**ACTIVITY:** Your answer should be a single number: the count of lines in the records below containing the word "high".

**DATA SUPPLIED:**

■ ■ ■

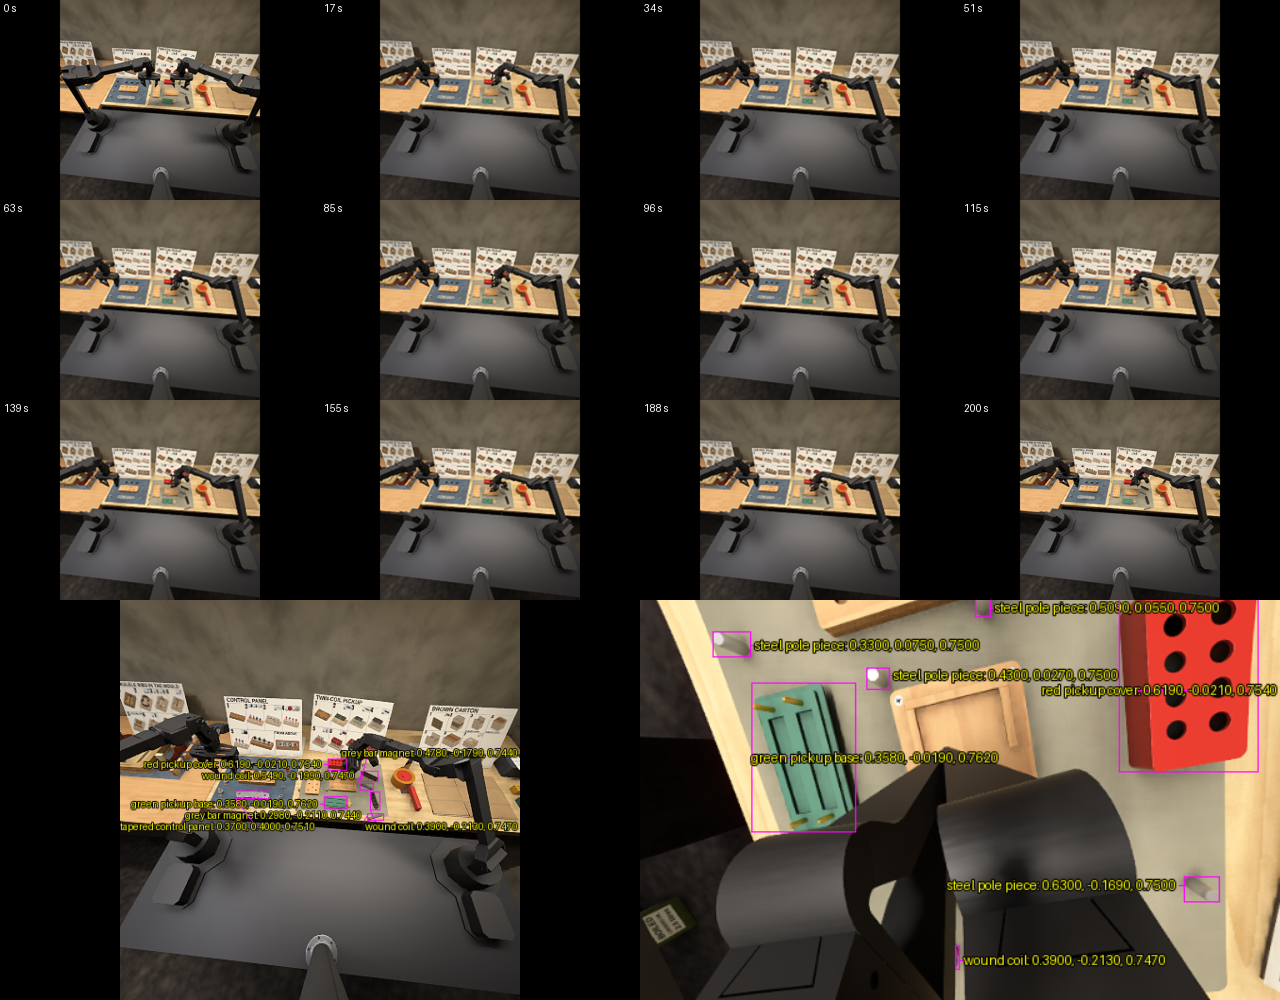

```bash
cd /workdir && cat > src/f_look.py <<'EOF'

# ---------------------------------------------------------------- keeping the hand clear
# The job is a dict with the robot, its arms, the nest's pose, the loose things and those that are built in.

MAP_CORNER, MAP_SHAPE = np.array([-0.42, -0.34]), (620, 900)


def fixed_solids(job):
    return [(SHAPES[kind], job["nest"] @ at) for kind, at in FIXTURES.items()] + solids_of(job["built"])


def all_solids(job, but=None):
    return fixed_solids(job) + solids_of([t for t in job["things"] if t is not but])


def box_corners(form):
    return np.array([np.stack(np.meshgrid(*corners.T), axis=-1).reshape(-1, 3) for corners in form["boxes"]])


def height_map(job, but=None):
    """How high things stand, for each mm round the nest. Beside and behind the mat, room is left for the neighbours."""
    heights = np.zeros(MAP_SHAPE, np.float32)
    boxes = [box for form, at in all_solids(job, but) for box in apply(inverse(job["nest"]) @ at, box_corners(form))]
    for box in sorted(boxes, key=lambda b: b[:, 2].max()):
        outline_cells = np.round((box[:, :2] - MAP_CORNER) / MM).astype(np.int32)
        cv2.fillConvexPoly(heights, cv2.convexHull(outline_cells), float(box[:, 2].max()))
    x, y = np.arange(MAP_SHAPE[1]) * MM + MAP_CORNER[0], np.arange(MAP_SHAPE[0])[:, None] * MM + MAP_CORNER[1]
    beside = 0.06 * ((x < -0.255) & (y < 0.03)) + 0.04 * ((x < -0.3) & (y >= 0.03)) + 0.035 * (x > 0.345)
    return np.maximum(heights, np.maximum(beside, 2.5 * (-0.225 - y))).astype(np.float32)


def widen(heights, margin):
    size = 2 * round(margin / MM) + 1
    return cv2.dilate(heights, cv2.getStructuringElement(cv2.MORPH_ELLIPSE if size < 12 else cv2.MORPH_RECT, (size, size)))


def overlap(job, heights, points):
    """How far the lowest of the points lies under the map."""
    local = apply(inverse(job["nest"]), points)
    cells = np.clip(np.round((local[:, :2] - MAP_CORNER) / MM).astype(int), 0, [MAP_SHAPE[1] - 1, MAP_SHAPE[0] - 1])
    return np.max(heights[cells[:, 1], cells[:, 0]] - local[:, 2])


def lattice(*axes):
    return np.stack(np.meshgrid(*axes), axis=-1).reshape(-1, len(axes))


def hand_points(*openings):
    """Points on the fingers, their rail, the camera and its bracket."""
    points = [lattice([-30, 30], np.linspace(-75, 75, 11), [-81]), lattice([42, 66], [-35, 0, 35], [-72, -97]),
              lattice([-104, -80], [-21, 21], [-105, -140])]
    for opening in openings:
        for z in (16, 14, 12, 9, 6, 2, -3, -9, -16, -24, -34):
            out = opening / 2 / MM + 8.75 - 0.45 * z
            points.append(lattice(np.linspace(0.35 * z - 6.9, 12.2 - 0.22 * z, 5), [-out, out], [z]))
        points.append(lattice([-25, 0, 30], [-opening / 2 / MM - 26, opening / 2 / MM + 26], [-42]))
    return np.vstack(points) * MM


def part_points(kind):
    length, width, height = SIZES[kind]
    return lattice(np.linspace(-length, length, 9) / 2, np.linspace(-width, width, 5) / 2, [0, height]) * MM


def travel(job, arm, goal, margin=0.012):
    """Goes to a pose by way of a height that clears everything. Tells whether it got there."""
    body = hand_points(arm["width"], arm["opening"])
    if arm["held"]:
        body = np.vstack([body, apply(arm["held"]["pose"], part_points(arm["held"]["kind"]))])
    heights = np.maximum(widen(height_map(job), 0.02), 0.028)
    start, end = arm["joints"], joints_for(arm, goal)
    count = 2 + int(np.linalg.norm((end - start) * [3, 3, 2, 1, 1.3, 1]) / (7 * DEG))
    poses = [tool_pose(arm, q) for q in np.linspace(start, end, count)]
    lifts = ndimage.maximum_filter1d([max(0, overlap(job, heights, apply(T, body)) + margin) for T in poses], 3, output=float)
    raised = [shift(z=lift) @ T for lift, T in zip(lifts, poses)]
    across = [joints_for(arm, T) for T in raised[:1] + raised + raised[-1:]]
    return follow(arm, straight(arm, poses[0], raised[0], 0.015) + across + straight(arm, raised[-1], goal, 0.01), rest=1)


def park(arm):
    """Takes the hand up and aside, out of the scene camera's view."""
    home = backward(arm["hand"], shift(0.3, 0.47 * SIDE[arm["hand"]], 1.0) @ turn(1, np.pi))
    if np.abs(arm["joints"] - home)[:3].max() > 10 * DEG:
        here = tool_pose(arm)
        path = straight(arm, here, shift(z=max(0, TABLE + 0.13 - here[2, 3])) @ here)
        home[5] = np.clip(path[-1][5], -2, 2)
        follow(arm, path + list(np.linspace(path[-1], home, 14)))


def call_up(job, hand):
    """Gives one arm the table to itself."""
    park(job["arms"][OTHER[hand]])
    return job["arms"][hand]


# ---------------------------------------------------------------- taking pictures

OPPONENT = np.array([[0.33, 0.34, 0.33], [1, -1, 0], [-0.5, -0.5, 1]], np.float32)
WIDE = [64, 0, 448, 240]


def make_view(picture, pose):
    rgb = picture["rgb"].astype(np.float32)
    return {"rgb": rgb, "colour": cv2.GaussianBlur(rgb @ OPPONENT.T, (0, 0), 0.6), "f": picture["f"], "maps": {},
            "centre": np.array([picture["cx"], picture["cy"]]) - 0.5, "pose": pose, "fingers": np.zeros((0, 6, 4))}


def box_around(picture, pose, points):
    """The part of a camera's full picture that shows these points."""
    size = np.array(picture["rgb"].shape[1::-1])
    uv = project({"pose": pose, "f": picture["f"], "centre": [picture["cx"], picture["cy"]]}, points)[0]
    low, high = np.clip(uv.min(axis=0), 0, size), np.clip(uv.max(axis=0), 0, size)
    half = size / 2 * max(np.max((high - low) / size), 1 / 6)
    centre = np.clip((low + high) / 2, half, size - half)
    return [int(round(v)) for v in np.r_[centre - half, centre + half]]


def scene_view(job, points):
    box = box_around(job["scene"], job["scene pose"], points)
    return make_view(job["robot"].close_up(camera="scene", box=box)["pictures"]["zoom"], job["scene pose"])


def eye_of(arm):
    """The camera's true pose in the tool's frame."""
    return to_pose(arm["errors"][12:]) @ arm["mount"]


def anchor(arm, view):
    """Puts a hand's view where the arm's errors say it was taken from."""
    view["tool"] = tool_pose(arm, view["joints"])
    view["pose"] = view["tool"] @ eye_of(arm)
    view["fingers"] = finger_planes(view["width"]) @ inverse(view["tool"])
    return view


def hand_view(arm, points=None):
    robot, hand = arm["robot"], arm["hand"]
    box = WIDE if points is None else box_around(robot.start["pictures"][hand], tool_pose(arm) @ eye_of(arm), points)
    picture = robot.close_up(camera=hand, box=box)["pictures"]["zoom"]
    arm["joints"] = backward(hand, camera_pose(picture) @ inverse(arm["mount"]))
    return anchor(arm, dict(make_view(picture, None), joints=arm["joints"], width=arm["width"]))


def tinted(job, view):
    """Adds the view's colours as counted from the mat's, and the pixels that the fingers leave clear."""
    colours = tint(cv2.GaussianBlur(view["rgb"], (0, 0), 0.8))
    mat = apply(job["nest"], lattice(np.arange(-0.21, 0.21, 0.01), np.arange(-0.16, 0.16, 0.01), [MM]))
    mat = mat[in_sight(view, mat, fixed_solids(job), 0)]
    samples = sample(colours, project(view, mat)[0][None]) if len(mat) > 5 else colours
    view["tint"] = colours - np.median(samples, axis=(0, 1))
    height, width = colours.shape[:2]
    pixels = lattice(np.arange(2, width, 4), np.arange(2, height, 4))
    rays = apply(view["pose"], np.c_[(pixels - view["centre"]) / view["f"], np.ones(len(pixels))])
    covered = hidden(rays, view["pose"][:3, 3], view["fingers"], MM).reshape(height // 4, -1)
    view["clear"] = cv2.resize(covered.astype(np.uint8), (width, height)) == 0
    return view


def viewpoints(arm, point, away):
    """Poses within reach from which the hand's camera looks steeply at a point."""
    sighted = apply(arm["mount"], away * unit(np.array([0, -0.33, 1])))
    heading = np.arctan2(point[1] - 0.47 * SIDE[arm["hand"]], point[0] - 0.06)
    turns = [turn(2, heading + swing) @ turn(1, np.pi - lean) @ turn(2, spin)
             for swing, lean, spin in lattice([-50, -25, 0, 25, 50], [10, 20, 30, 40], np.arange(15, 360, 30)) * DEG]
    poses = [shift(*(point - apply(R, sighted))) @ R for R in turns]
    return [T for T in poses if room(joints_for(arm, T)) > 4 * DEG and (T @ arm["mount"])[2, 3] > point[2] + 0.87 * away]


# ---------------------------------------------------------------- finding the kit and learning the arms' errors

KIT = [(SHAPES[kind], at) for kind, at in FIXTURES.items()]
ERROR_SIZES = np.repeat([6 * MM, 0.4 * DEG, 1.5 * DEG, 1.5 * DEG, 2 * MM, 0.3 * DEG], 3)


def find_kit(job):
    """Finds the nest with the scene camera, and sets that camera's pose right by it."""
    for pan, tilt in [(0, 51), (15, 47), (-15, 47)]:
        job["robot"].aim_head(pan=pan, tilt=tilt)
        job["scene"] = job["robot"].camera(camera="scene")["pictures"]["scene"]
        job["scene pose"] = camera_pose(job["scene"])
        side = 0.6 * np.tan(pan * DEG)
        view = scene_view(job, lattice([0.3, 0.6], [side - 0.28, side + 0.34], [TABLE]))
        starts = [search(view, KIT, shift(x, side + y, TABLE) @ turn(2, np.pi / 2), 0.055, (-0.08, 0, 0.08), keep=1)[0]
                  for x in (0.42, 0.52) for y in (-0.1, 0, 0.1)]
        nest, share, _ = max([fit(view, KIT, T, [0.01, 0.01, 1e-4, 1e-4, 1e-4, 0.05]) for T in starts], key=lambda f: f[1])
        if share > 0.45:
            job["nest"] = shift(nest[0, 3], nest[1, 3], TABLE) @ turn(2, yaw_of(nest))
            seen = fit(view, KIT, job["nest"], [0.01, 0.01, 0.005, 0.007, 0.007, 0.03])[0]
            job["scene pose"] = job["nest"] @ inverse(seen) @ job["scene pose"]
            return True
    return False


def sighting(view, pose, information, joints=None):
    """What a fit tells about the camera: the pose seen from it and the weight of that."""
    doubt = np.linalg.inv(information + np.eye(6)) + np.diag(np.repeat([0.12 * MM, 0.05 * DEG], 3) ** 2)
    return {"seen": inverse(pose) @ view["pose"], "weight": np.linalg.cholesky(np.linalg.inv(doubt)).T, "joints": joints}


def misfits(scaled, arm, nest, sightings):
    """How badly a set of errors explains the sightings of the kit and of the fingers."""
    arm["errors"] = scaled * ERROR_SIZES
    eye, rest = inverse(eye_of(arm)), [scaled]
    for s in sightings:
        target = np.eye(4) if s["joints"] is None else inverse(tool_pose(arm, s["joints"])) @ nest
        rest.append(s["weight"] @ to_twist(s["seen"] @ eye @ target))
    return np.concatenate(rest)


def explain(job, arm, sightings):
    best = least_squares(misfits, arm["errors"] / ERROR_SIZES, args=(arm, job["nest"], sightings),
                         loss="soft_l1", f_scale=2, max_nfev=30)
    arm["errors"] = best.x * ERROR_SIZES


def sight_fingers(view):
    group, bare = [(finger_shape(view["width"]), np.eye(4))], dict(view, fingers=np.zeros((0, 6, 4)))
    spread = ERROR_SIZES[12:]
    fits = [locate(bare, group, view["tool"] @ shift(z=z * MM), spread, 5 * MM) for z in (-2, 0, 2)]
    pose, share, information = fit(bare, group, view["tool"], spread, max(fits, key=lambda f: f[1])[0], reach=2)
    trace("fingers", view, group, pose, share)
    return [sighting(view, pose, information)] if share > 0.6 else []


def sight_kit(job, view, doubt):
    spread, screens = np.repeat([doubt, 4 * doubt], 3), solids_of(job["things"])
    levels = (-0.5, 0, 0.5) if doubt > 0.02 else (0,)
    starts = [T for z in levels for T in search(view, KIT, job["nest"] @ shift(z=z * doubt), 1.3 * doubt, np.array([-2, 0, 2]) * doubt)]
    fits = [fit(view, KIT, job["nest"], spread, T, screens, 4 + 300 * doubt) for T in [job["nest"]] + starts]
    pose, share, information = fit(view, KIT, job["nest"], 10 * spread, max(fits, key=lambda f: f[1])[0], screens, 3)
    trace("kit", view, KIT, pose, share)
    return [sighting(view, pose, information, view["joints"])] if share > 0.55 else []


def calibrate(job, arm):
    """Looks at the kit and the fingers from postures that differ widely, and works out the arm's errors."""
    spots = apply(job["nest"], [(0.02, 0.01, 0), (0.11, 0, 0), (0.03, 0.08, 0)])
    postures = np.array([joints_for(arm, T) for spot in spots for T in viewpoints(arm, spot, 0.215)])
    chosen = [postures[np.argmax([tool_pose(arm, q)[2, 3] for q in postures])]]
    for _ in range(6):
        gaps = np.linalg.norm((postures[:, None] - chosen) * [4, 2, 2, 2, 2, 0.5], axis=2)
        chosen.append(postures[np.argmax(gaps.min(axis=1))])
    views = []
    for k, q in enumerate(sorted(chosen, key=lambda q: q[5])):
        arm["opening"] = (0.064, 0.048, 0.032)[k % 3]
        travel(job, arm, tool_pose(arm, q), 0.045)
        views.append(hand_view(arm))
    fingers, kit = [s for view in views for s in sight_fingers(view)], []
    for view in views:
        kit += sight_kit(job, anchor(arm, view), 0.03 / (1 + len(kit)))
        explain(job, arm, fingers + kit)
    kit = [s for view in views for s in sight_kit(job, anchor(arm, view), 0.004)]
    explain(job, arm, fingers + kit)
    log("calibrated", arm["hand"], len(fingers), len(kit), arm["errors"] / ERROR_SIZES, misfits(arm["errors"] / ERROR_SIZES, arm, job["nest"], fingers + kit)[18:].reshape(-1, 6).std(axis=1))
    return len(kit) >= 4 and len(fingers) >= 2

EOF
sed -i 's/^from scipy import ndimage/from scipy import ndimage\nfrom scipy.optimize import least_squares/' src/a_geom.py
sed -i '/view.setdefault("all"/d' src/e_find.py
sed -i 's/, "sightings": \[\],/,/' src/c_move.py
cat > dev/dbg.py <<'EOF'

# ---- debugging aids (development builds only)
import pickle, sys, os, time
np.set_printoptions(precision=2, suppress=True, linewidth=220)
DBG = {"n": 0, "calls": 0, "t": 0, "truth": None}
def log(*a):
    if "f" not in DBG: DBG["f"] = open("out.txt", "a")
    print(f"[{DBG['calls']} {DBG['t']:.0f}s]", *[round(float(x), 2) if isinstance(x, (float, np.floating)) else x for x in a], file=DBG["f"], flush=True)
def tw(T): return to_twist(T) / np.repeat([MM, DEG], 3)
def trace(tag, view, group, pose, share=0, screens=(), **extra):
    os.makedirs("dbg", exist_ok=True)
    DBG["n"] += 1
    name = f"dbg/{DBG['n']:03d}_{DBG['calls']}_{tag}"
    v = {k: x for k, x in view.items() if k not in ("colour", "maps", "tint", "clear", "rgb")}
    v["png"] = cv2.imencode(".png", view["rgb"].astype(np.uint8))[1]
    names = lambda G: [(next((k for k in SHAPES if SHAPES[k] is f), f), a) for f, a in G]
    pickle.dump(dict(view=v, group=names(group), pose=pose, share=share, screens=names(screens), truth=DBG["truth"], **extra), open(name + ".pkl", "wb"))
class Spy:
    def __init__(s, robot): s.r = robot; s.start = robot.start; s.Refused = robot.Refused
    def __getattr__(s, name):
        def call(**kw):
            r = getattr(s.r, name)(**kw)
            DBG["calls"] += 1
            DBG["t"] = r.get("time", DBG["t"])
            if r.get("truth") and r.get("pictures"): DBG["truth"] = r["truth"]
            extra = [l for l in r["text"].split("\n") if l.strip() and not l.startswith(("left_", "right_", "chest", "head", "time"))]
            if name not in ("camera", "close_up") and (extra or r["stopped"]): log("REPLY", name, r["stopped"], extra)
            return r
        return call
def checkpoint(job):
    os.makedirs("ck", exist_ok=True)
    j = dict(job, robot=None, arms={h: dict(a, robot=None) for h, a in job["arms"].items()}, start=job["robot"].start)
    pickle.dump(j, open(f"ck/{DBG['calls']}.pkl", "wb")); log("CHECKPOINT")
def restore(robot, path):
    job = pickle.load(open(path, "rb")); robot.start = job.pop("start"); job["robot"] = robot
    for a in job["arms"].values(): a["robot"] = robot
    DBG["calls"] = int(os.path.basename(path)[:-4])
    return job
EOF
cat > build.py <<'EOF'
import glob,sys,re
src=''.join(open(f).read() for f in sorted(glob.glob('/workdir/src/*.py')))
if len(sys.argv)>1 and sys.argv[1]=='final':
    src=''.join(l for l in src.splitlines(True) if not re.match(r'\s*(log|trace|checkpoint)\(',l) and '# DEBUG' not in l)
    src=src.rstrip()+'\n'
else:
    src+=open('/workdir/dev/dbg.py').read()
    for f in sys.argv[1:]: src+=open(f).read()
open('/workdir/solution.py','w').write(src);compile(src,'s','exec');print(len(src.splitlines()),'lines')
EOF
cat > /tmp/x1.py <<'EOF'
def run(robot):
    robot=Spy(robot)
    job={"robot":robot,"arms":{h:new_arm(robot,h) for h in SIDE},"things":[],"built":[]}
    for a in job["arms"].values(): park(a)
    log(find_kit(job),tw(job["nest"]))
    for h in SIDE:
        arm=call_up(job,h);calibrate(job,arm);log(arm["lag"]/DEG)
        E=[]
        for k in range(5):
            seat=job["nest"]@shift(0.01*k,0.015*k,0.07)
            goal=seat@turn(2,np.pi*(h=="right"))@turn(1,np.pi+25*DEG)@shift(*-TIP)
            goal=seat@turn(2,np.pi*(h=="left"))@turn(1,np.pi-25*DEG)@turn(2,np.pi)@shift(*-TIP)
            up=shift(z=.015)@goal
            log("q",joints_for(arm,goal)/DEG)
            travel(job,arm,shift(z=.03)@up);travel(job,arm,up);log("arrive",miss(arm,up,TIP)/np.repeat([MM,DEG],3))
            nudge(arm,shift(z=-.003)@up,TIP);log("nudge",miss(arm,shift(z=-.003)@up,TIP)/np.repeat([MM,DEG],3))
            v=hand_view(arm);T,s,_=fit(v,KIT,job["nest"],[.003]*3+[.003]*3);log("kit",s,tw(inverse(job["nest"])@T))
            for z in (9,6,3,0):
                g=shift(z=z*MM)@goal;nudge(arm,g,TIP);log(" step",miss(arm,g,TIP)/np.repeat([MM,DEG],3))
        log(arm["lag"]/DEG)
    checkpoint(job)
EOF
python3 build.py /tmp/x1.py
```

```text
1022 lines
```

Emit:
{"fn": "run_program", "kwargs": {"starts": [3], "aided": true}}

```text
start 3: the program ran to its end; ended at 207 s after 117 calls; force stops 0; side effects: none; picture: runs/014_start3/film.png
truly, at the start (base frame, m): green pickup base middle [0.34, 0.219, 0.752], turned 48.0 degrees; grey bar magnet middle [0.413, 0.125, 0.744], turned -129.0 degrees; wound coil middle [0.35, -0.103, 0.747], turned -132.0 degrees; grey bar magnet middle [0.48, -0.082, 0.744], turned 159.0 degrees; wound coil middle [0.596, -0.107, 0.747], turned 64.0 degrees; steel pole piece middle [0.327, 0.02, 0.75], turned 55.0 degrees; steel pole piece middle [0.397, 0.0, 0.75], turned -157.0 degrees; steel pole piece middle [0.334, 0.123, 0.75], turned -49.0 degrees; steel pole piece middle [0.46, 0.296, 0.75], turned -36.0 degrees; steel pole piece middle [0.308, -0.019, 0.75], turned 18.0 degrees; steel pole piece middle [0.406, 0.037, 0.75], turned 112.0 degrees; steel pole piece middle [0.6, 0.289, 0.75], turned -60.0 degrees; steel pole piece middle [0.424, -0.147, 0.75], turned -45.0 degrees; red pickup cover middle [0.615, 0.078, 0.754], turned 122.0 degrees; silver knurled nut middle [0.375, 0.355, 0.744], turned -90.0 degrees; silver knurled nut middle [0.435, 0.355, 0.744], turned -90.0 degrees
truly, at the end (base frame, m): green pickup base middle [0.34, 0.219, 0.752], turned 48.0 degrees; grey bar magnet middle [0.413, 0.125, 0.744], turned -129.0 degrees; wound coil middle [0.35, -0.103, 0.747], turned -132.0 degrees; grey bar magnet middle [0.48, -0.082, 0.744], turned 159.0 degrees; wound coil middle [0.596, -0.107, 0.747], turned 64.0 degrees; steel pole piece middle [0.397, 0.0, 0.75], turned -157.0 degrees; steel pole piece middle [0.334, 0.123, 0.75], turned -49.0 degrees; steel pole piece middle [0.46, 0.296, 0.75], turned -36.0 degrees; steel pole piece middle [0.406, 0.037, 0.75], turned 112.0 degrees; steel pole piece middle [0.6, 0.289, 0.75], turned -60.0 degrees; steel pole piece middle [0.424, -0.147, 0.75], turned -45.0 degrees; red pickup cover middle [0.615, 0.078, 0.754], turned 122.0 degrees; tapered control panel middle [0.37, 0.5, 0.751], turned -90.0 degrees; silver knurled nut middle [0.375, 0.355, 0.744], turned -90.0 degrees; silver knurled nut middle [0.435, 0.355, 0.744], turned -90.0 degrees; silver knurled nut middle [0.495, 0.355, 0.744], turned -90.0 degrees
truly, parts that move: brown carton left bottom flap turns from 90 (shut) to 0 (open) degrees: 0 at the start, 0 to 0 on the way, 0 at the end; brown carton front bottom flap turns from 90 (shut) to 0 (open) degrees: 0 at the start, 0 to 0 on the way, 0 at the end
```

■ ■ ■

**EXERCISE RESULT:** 4